Image de Printemps 2016
De ma fenêtre je vois la mer.
J'observe sa jupe plissée qui parfois se déchire contre les rochers.

Il est assis près de moi, silencieux, énigmatique.
Il hume l'air salé comme il fumerait une cigarette après l'amour.
Son regard bleu se perd sur les dentelles des vagues qui roulent comme des volants sous la danse du vent.

Je ferme les yeux. Les siens sont plongés dans un roman posé sur ses genoux.
Il me prend la main. Se noue à moi.
Nous, petite île d'amour, réfugiés dans notre maison agrippée au dessus de l'onde.
Au-delà des rochers, l'immensité du monde.

Il ne dit rien.
Il perçoit l'affolement léger du métronome intime qui se cache sous ma peau.
Une chanson balbutiée vient d'en augmenter le rythme. Un gazouillis joyeux s’échappe de la pièce voisine. Une chanson : la nôtre. Emma vient de se réveiller.

Il se lève, entre dans la chambrette, se penche vers le berceau où deux petites mains se tendent. De gros baisers claquent. La fillette roucoule un peu plus. Il revient vers moi, la dépose dans mes bras, trésor délicat.

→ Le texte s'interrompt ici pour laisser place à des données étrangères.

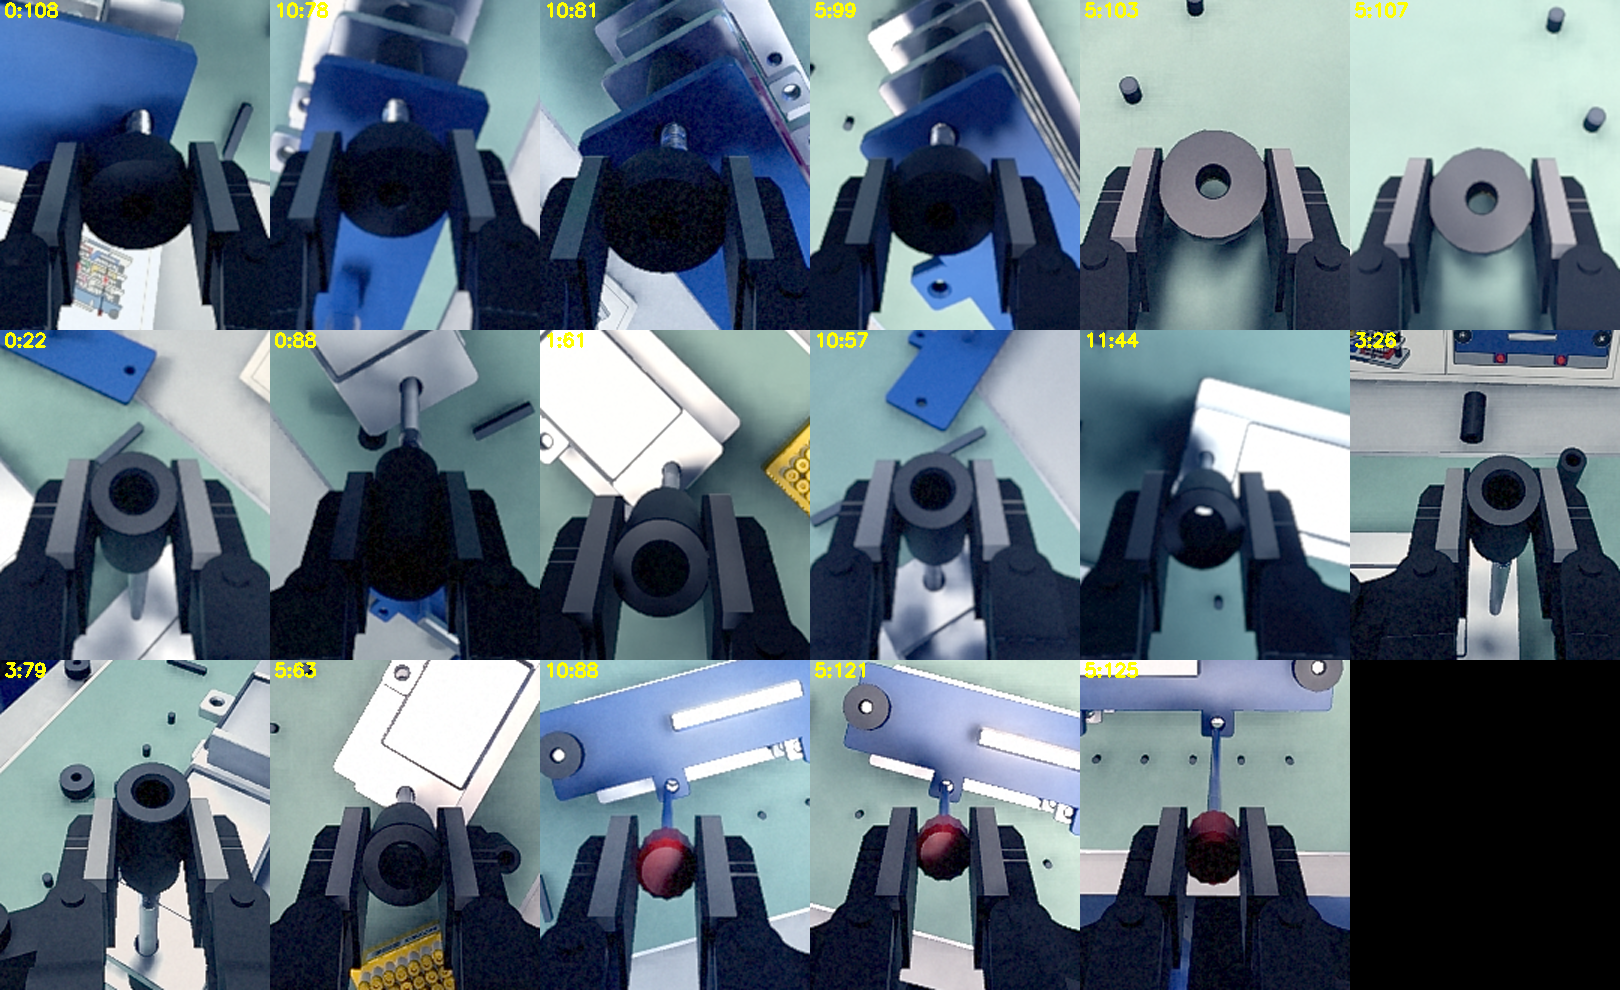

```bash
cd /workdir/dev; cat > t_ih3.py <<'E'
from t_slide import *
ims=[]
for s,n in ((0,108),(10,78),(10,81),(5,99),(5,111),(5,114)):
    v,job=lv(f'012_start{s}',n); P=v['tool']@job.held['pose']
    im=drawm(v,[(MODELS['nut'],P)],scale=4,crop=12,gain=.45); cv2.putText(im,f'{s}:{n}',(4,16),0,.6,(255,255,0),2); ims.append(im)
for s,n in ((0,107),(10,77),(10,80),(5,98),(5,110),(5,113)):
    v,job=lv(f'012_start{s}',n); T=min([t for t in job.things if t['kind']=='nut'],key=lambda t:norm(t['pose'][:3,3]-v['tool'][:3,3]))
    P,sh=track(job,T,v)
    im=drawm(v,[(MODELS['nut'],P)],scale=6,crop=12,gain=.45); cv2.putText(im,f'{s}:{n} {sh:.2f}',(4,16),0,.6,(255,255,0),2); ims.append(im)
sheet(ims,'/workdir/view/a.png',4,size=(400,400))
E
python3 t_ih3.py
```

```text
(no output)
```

Il s'assoit à nouveau et reprend sa lecture. Bercé par les mouvements du wagon qui tangue sur la voie.
Soudain, une voix féminine un peu saccadée nous fait sursauter. Elle dit :
"Mesdames et messieurs, notre train arrivera bientôt en gare de Cannes.
Cannes, 1 minute d'arrêt."

J'ai laissé choir mon enfant, c'est ici que je descends.
Je lui demande pardon, il se lève, me frôle sans le vouloir vraiment. Je me retourne. Son regard est celui des hommes qui abandonnent.
Une fois sur le quai, je l'épie à travers le hublot. Une femme a pris ma place.

Il m'a déjà oubliée.

Je suis chez moi maintenant. Mon univers s'est rétréci. Mon regard se perd dans le cadre, accroché dans ma cuisine : une photo de fenêtre, découpée dans un magazine.

De cette fenêtre, je vois la mer.

J'observe chaque jour sa jupe plissée qui se déchire contre les rochers, en petits morceaux de dentelle que les vagues balaient.
Comme mes rêves les plus secrets.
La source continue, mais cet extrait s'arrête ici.